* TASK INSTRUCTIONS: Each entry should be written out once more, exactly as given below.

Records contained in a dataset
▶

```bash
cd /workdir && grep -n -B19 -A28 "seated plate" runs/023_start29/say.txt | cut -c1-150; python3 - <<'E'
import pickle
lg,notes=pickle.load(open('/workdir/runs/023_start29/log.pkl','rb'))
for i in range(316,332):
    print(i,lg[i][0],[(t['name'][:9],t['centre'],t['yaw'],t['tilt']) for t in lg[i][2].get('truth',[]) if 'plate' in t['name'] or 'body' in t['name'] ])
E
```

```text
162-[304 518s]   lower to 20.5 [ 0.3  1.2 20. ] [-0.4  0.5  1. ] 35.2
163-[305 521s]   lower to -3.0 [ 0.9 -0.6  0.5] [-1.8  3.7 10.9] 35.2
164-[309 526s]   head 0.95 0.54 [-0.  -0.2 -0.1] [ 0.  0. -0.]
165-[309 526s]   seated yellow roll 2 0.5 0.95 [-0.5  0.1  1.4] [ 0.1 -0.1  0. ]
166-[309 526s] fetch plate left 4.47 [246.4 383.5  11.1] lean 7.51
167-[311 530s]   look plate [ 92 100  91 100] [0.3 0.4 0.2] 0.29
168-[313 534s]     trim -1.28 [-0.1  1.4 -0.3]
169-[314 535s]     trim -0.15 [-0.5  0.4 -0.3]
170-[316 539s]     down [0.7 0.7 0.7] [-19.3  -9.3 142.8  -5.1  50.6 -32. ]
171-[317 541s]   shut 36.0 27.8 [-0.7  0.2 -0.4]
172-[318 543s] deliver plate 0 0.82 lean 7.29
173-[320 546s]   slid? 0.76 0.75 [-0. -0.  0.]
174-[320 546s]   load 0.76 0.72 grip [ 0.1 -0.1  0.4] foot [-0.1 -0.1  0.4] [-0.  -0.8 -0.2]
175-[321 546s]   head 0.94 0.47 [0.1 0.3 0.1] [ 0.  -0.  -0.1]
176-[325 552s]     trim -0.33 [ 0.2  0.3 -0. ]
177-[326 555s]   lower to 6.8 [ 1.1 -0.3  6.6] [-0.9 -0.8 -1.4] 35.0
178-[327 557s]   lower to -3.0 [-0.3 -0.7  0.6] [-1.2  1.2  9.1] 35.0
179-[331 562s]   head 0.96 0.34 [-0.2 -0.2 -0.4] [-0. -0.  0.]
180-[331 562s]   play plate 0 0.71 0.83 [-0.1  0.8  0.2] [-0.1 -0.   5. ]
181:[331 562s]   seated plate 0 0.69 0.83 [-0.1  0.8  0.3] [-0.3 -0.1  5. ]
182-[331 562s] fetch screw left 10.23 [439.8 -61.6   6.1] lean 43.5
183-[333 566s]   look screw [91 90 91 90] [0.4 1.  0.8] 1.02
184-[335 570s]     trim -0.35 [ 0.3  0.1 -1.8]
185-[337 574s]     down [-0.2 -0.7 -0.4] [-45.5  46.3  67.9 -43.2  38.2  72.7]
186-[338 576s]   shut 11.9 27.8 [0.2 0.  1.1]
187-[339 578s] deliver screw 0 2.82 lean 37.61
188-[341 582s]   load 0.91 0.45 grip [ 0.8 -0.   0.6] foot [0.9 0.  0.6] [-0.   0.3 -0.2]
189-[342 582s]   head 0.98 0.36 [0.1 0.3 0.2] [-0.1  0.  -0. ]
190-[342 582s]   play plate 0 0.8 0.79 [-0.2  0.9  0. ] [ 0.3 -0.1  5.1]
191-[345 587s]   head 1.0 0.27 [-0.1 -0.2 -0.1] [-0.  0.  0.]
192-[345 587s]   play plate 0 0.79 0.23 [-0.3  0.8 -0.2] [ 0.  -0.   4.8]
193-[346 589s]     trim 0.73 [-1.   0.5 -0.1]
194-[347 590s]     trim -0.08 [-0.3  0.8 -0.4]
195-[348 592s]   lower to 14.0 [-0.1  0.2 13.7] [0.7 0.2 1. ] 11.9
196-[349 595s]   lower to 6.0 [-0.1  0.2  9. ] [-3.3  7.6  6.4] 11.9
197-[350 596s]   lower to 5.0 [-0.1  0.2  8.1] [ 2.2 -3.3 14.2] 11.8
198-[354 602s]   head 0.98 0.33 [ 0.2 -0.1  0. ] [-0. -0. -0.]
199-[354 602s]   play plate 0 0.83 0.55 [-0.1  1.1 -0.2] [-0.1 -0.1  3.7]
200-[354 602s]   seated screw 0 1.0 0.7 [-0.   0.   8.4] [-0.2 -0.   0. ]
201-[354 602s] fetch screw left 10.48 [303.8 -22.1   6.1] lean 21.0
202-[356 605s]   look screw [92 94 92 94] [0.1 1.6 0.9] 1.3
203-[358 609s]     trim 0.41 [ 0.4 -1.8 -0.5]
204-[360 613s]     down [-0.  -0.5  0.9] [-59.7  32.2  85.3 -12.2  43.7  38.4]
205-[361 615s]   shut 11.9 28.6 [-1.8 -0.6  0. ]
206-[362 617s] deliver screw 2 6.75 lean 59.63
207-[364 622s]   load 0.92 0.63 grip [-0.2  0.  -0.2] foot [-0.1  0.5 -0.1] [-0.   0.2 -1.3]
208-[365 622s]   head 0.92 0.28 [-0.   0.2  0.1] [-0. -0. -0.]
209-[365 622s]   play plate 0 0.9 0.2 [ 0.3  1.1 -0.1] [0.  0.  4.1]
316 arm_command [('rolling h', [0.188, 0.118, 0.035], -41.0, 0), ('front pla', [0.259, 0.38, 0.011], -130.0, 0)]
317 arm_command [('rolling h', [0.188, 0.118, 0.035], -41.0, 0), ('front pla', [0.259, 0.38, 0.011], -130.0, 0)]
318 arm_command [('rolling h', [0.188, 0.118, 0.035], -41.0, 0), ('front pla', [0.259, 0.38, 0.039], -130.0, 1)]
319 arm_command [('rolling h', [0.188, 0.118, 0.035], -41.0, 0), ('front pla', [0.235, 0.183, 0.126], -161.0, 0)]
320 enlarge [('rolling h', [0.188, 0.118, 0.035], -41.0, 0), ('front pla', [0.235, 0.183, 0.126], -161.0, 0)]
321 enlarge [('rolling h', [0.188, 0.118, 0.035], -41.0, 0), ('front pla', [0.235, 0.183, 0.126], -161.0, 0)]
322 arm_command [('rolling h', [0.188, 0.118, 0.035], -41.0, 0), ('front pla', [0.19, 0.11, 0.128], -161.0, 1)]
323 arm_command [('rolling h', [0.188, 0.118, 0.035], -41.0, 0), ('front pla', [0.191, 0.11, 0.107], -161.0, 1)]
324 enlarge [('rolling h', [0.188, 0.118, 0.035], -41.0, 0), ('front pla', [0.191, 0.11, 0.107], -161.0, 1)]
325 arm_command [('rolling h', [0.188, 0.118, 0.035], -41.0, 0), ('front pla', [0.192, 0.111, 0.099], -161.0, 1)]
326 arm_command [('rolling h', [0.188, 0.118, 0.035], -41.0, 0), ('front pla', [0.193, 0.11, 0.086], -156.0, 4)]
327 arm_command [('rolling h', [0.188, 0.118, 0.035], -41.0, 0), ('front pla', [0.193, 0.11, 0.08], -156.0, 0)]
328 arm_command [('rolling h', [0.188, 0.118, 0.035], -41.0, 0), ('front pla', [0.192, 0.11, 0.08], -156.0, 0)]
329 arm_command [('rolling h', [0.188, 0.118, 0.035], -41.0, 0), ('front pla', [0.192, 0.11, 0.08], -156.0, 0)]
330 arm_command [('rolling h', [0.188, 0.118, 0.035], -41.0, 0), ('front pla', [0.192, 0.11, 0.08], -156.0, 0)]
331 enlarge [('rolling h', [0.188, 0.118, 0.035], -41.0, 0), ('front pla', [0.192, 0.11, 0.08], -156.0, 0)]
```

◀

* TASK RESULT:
```bash
cd /workdir && grep -n -B19 -A28 "seated plate" runs/023_start29/say.txt | cut -c1-150; python3 - <<'E'
import pickle
lg,notes=pickle.load(open('/workdir/runs/023_start29/log.pkl','rb'))
for i in range(316,332):
    print(i,lg[i][0],[(t['name'][:9],t['centre'],t['yaw'],t['tilt']) for t in lg[i][2].get('truth',[]) if 'plate' in t['name'] or 'body' in t['name'] ])
E
```

```text
162-[304 518s]   lower to 20.5 [ 0.3  1.2 20. ] [-0.4  0.5  1. ] 35.2
163-[305 521s]   lower to -3.0 [ 0.9 -0.6  0.5] [-1.8  3.7 10.9] 35.2
164-[309 526s]   head 0.95 0.54 [-0.  -0.2 -0.1] [ 0.  0. -0.]
165-[309 526s]   seated yellow roll 2 0.5 0.95 [-0.5  0.1  1.4] [ 0.1 -0.1  0. ]
166-[309 526s] fetch plate left 4.47 [246.4 383.5  11.1] lean 7.51
167-[311 530s]   look plate [ 92 100  91 100] [0.3 0.4 0.2] 0.29
168-[313 534s]     trim -1.28 [-0.1  1.4 -0.3]
169-[314 535s]     trim -0.15 [-0.5  0.4 -0.3]
170-[316 539s]     down [0.7 0.7 0.7] [-19.3  -9.3 142.8  -5.1  50.6 -32. ]
171-[317 541s]   shut 36.0 27.8 [-0.7  0.2 -0.4]
172-[318 543s] deliver plate 0 0.82 lean 7.29
173-[320 546s]   slid? 0.76 0.75 [-0. -0.  0.]
174-[320 546s]   load 0.76 0.72 grip [ 0.1 -0.1  0.4] foot [-0.1 -0.1  0.4] [-0.  -0.8 -0.2]
175-[321 546s]   head 0.94 0.47 [0.1 0.3 0.1] [ 0.  -0.  -0.1]
176-[325 552s]     trim -0.33 [ 0.2  0.3 -0. ]
177-[326 555s]   lower to 6.8 [ 1.1 -0.3  6.6] [-0.9 -0.8 -1.4] 35.0
178-[327 557s]   lower to -3.0 [-0.3 -0.7  0.6] [-1.2  1.2  9.1] 35.0
179-[331 562s]   head 0.96 0.34 [-0.2 -0.2 -0.4] [-0. -0.  0.]
180-[331 562s]   play plate 0 0.71 0.83 [-0.1  0.8  0.2] [-0.1 -0.   5. ]
181:[331 562s]   seated plate 0 0.69 0.83 [-0.1  0.8  0.3] [-0.3 -0.1  5. ]
182-[331 562s] fetch screw left 10.23 [439.8 -61.6   6.1] lean 43.5
183-[333 566s]   look screw [91 90 91 90] [0.4 1.  0.8] 1.02
184-[335 570s]     trim -0.35 [ 0.3  0.1 -1.8]
185-[337 574s]     down [-0.2 -0.7 -0.4] [-45.5  46.3  67.9 -43.2  38.2  72.7]
186-[338 576s]   shut 11.9 27.8 [0.2 0.  1.1]
187-[339 578s] deliver screw 0 2.82 lean 37.61
188-[341 582s]   load 0.91 0.45 grip [ 0.8 -0.   0.6] foot [0.9 0.  0.6] [-0.   0.3 -0.2]
189-[342 582s]   head 0.98 0.36 [0.1 0.3 0.2] [-0.1  0.  -0. ]
190-[342 582s]   play plate 0 0.8 0.79 [-0.2  0.9  0. ] [ 0.3 -0.1  5.1]
191-[345 587s]   head 1.0 0.27 [-0.1 -0.2 -0.1] [-0.  0.  0.]
192-[345 587s]   play plate 0 0.79 0.23 [-0.3  0.8 -0.2] [ 0.  -0.   4.8]
193-[346 589s]     trim 0.73 [-1.   0.5 -0.1]
194-[347 590s]     trim -0.08 [-0.3  0.8 -0.4]
195-[348 592s]   lower to 14.0 [-0.1  0.2 13.7] [0.7 0.2 1. ] 11.9
196-[349 595s]   lower to 6.0 [-0.1  0.2  9. ] [-3.3  7.6  6.4] 11.9
197-[350 596s]   lower to 5.0 [-0.1  0.2  8.1] [ 2.2 -3.3 14.2] 11.8
198-[354 602s]   head 0.98 0.33 [ 0.2 -0.1  0. ] [-0. -0. -0.]
199-[354 602s]   play plate 0 0.83 0.55 [-0.1  1.1 -0.2] [-0.1 -0.1  3.7]
200-[354 602s]   seated screw 0 1.0 0.7 [-0.   0.   8.4] [-0.2 -0.   0. ]
201-[354 602s] fetch screw left 10.48 [303.8 -22.1   6.1] lean 21.0
202-[356 605s]   look screw [92 94 92 94] [0.1 1.6 0.9] 1.3
203-[358 609s]     trim 0.41 [ 0.4 -1.8 -0.5]
204-[360 613s]     down [-0.  -0.5  0.9] [-59.7  32.2  85.3 -12.2  43.7  38.4]
205-[361 615s]   shut 11.9 28.6 [-1.8 -0.6  0. ]
206-[362 617s] deliver screw 2 6.75 lean 59.63
207-[364 622s]   load 0.92 0.63 grip [-0.2  0.  -0.2] foot [-0.1  0.5 -0.1] [-0.   0.2 -1.3]
208-[365 622s]   head 0.92 0.28 [-0.   0.2  0.1] [-0. -0. -0.]
209-[365 622s]   play plate 0 0.9 0.2 [ 0.3  1.1 -0.1] [0.  0.  4.1]
316 arm_command [('rolling h', [0.188, 0.118, 0.035], -41.0, 0), ('front pla', [0.259, 0.38, 0.011], -130.0, 0)]
317 arm_command [('rolling h', [0.188, 0.118, 0.035], -41.0, 0), ('front pla', [0.259, 0.38, 0.011], -130.0, 0)]
318 arm_command [('rolling h', [0.188, 0.118, 0.035], -41.0, 0), ('front pla', [0.259, 0.38, 0.039], -130.0, 1)]
319 arm_command [('rolling h', [0.188, 0.118, 0.035], -41.0, 0), ('front pla', [0.235, 0.183, 0.126], -161.0, 0)]
320 enlarge [('rolling h', [0.188, 0.118, 0.035], -41.0, 0), ('front pla', [0.235, 0.183, 0.126], -161.0, 0)]
321 enlarge [('rolling h', [0.188, 0.118, 0.035], -41.0, 0), ('front pla', [0.235, 0.183, 0.126], -161.0, 0)]
322 arm_command [('rolling h', [0.188, 0.118, 0.035], -41.0, 0), ('front pla', [0.19, 0.11, 0.128], -161.0, 1)]
323 arm_command [('rolling h', [0.188, 0.118, 0.035], -41.0, 0), ('front pla', [0.191, 0.11, 0.107], -161.0, 1)]
324 enlarge [('rolling h', [0.188, 0.118, 0.035], -41.0, 0), ('front pla', [0.191, 0.11, 0.107], -161.0, 1)]
325 arm_command [('rolling h', [0.188, 0.118, 0.035], -41.0, 0), ('front pla', [0.192, 0.111, 0.099], -161.0, 1)]
326 arm_command [('rolling h', [0.188, 0.118, 0.035], -41.0, 0), ('front pla', [0.193, 0.11, 0.086], -156.0, 4)]
327 arm_command [('rolling h', [0.188, 0.118, 0.035], -41.0, 0), ('front pla', [0.193, 0.11, 0.08], -156.0, 0)]
328 arm_command [('rolling h', [0.188, 0.118, 0.035], -41.0, 0), ('front pla', [0.192, 0.11, 0.08], -156.0, 0)]
329 arm_command [('rolling h', [0.188, 0.118, 0.035], -41.0, 0), ('front pla', [0.192, 0.11, 0.08], -156.0, 0)]
330 arm_command [('rolling h', [0.188, 0.118, 0.035], -41.0, 0), ('front pla', [0.192, 0.11, 0.08], -156.0, 0)]
331 enlarge [('rolling h', [0.188, 0.118, 0.035], -41.0, 0), ('front pla', [0.192, 0.11, 0.08], -156.0, 0)]
```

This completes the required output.